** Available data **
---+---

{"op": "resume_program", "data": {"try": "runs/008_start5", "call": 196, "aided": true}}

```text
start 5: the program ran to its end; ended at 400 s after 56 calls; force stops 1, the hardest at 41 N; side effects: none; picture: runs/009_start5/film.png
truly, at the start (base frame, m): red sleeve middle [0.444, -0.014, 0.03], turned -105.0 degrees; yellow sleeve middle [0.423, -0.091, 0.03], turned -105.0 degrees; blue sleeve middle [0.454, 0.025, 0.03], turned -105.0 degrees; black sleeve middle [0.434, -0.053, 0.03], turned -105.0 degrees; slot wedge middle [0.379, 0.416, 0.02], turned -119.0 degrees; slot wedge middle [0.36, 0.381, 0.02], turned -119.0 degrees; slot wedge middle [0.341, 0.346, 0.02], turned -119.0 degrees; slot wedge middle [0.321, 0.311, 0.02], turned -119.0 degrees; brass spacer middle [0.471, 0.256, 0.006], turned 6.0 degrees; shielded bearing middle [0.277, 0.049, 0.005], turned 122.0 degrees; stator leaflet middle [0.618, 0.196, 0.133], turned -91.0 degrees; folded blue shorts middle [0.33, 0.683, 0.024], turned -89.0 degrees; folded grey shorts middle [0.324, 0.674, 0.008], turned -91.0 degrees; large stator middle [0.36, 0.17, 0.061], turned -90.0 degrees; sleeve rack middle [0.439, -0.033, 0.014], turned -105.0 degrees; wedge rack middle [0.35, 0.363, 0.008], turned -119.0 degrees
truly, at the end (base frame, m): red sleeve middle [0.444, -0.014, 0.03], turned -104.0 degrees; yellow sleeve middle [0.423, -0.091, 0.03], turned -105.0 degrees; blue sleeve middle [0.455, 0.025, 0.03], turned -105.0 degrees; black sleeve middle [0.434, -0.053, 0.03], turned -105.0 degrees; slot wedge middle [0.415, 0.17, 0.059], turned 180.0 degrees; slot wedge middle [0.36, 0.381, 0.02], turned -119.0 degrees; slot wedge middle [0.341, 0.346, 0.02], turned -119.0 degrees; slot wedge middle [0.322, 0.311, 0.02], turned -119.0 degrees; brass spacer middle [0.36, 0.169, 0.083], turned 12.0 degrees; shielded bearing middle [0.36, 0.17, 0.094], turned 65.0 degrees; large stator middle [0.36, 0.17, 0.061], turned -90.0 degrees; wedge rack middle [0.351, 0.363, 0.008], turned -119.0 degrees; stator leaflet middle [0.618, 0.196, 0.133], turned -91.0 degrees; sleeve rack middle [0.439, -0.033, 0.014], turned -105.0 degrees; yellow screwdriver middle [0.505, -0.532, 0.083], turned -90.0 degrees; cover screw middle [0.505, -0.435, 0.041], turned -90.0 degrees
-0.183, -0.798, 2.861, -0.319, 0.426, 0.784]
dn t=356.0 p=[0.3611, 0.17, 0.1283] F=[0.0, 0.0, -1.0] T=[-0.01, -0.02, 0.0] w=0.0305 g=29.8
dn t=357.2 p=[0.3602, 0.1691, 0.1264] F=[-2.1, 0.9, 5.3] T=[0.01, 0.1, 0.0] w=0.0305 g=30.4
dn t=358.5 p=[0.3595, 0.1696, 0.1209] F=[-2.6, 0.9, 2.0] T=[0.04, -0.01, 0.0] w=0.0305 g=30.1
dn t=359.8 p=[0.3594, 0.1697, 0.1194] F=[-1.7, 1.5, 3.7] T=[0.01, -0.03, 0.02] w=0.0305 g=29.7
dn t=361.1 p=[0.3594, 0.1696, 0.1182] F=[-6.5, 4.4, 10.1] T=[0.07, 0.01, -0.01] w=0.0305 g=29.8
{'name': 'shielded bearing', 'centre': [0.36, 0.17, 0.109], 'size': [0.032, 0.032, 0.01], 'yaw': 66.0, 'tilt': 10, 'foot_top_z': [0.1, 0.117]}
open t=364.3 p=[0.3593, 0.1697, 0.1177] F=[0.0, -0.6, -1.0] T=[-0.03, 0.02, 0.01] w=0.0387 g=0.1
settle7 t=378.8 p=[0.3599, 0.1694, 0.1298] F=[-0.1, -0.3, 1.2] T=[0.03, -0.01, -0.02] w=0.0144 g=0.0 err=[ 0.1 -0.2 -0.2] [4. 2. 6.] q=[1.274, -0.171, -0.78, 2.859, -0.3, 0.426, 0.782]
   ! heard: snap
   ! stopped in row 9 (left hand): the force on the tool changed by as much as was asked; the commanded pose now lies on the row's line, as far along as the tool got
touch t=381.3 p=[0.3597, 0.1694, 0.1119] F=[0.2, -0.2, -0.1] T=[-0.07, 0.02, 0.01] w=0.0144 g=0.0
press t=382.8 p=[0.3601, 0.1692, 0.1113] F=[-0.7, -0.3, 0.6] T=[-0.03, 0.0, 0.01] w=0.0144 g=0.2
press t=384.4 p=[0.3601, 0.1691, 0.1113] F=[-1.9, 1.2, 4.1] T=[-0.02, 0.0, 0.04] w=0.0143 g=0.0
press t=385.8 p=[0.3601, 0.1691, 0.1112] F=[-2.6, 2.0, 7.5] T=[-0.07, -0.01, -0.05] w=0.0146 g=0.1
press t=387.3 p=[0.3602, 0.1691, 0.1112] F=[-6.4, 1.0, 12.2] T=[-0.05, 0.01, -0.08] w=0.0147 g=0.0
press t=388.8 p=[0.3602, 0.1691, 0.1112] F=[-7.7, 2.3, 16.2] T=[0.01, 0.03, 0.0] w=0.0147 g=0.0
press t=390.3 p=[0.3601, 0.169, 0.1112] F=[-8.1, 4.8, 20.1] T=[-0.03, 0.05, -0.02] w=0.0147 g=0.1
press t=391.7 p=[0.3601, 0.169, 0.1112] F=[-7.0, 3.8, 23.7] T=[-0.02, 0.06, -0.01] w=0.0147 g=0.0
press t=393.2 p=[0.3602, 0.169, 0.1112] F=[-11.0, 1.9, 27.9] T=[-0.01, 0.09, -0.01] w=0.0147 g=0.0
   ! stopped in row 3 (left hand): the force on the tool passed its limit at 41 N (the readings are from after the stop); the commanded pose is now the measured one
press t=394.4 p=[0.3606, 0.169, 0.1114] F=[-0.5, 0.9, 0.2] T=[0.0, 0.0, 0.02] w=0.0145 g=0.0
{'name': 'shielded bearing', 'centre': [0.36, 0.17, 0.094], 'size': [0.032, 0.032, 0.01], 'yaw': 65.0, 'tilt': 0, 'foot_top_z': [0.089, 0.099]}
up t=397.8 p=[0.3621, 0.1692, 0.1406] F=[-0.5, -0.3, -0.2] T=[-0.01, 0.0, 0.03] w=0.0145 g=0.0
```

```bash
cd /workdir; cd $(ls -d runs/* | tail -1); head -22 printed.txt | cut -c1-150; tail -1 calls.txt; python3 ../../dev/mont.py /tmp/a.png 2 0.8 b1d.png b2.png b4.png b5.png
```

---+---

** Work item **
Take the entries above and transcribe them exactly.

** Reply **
{"op": "resume_program", "data": {"try": "runs/008_start5", "call": 196, "aided": true}}

```text
start 5: the program ran to its end; ended at 400 s after 56 calls; force stops 1, the hardest at 41 N; side effects: none; picture: runs/009_start5/film.png
truly, at the start (base frame, m): red sleeve middle [0.444, -0.014, 0.03], turned -105.0 degrees; yellow sleeve middle [0.423, -0.091, 0.03], turned -105.0 degrees; blue sleeve middle [0.454, 0.025, 0.03], turned -105.0 degrees; black sleeve middle [0.434, -0.053, 0.03], turned -105.0 degrees; slot wedge middle [0.379, 0.416, 0.02], turned -119.0 degrees; slot wedge middle [0.36, 0.381, 0.02], turned -119.0 degrees; slot wedge middle [0.341, 0.346, 0.02], turned -119.0 degrees; slot wedge middle [0.321, 0.311, 0.02], turned -119.0 degrees; brass spacer middle [0.471, 0.256, 0.006], turned 6.0 degrees; shielded bearing middle [0.277, 0.049, 0.005], turned 122.0 degrees; stator leaflet middle [0.618, 0.196, 0.133], turned -91.0 degrees; folded blue shorts middle [0.33, 0.683, 0.024], turned -89.0 degrees; folded grey shorts middle [0.324, 0.674, 0.008], turned -91.0 degrees; large stator middle [0.36, 0.17, 0.061], turned -90.0 degrees; sleeve rack middle [0.439, -0.033, 0.014], turned -105.0 degrees; wedge rack middle [0.35, 0.363, 0.008], turned -119.0 degrees
truly, at the end (base frame, m): red sleeve middle [0.444, -0.014, 0.03], turned -104.0 degrees; yellow sleeve middle [0.423, -0.091, 0.03], turned -105.0 degrees; blue sleeve middle [0.455, 0.025, 0.03], turned -105.0 degrees; black sleeve middle [0.434, -0.053, 0.03], turned -105.0 degrees; slot wedge middle [0.415, 0.17, 0.059], turned 180.0 degrees; slot wedge middle [0.36, 0.381, 0.02], turned -119.0 degrees; slot wedge middle [0.341, 0.346, 0.02], turned -119.0 degrees; slot wedge middle [0.322, 0.311, 0.02], turned -119.0 degrees; brass spacer middle [0.36, 0.169, 0.083], turned 12.0 degrees; shielded bearing middle [0.36, 0.17, 0.094], turned 65.0 degrees; large stator middle [0.36, 0.17, 0.061], turned -90.0 degrees; wedge rack middle [0.351, 0.363, 0.008], turned -119.0 degrees; stator leaflet middle [0.618, 0.196, 0.133], turned -91.0 degrees; sleeve rack middle [0.439, -0.033, 0.014], turned -105.0 degrees; yellow screwdriver middle [0.505, -0.532, 0.083], turned -90.0 degrees; cover screw middle [0.505, -0.435, 0.041], turned -90.0 degrees
-0.183, -0.798, 2.861, -0.319, 0.426, 0.784]
dn t=356.0 p=[0.3611, 0.17, 0.1283] F=[0.0, 0.0, -1.0] T=[-0.01, -0.02, 0.0] w=0.0305 g=29.8
dn t=357.2 p=[0.3602, 0.1691, 0.1264] F=[-2.1, 0.9, 5.3] T=[0.01, 0.1, 0.0] w=0.0305 g=30.4
dn t=358.5 p=[0.3595, 0.1696, 0.1209] F=[-2.6, 0.9, 2.0] T=[0.04, -0.01, 0.0] w=0.0305 g=30.1
dn t=359.8 p=[0.3594, 0.1697, 0.1194] F=[-1.7, 1.5, 3.7] T=[0.01, -0.03, 0.02] w=0.0305 g=29.7
dn t=361.1 p=[0.3594, 0.1696, 0.1182] F=[-6.5, 4.4, 10.1] T=[0.07, 0.01, -0.01] w=0.0305 g=29.8
{'name': 'shielded bearing', 'centre': [0.36, 0.17, 0.109], 'size': [0.032, 0.032, 0.01], 'yaw': 66.0, 'tilt': 10, 'foot_top_z': [0.1, 0.117]}
open t=364.3 p=[0.3593, 0.1697, 0.1177] F=[0.0, -0.6, -1.0] T=[-0.03, 0.02, 0.01] w=0.0387 g=0.1
settle7 t=378.8 p=[0.3599, 0.1694, 0.1298] F=[-0.1, -0.3, 1.2] T=[0.03, -0.01, -0.02] w=0.0144 g=0.0 err=[ 0.1 -0.2 -0.2] [4. 2. 6.] q=[1.274, -0.171, -0.78, 2.859, -0.3, 0.426, 0.782]
   ! heard: snap
   ! stopped in row 9 (left hand): the force on the tool changed by as much as was asked; the commanded pose now lies on the row's line, as far along as the tool got
touch t=381.3 p=[0.3597, 0.1694, 0.1119] F=[0.2, -0.2, -0.1] T=[-0.07, 0.02, 0.01] w=0.0144 g=0.0
press t=382.8 p=[0.3601, 0.1692, 0.1113] F=[-0.7, -0.3, 0.6] T=[-0.03, 0.0, 0.01] w=0.0144 g=0.2
press t=384.4 p=[0.3601, 0.1691, 0.1113] F=[-1.9, 1.2, 4.1] T=[-0.02, 0.0, 0.04] w=0.0143 g=0.0
press t=385.8 p=[0.3601, 0.1691, 0.1112] F=[-2.6, 2.0, 7.5] T=[-0.07, -0.01, -0.05] w=0.0146 g=0.1
press t=387.3 p=[0.3602, 0.1691, 0.1112] F=[-6.4, 1.0, 12.2] T=[-0.05, 0.01, -0.08] w=0.0147 g=0.0
press t=388.8 p=[0.3602, 0.1691, 0.1112] F=[-7.7, 2.3, 16.2] T=[0.01, 0.03, 0.0] w=0.0147 g=0.0
press t=390.3 p=[0.3601, 0.169, 0.1112] F=[-8.1, 4.8, 20.1] T=[-0.03, 0.05, -0.02] w=0.0147 g=0.1
press t=391.7 p=[0.3601, 0.169, 0.1112] F=[-7.0, 3.8, 23.7] T=[-0.02, 0.06, -0.01] w=0.0147 g=0.0
press t=393.2 p=[0.3602, 0.169, 0.1112] F=[-11.0, 1.9, 27.9] T=[-0.01, 0.09, -0.01] w=0.0147 g=0.0
   ! stopped in row 3 (left hand): the force on the tool passed its limit at 41 N (the readings are from after the stop); the commanded pose is now the measured one
press t=394.4 p=[0.3606, 0.169, 0.1114] F=[-0.5, 0.9, 0.2] T=[0.0, 0.0, 0.02] w=0.0145 g=0.0
{'name': 'shielded bearing', 'centre': [0.36, 0.17, 0.094], 'size': [0.032, 0.032, 0.01], 'yaw': 65.0, 'tilt': 0, 'foot_top_z': [0.089, 0.099]}
up t=397.8 p=[0.3621, 0.1692, 0.1406] F=[-0.5, -0.3, -0.2] T=[-0.01, 0.0, 0.03] w=0.0145 g=0.0
```

```bash
cd /workdir; cd $(ls -d runs/* | tail -1); head -22 printed.txt | cut -c1-150; tail -1 calls.txt; python3 ../../dev/mont.py /tmp/a.png 2 0.8 b1d.png b2.png b4.png b5.png
```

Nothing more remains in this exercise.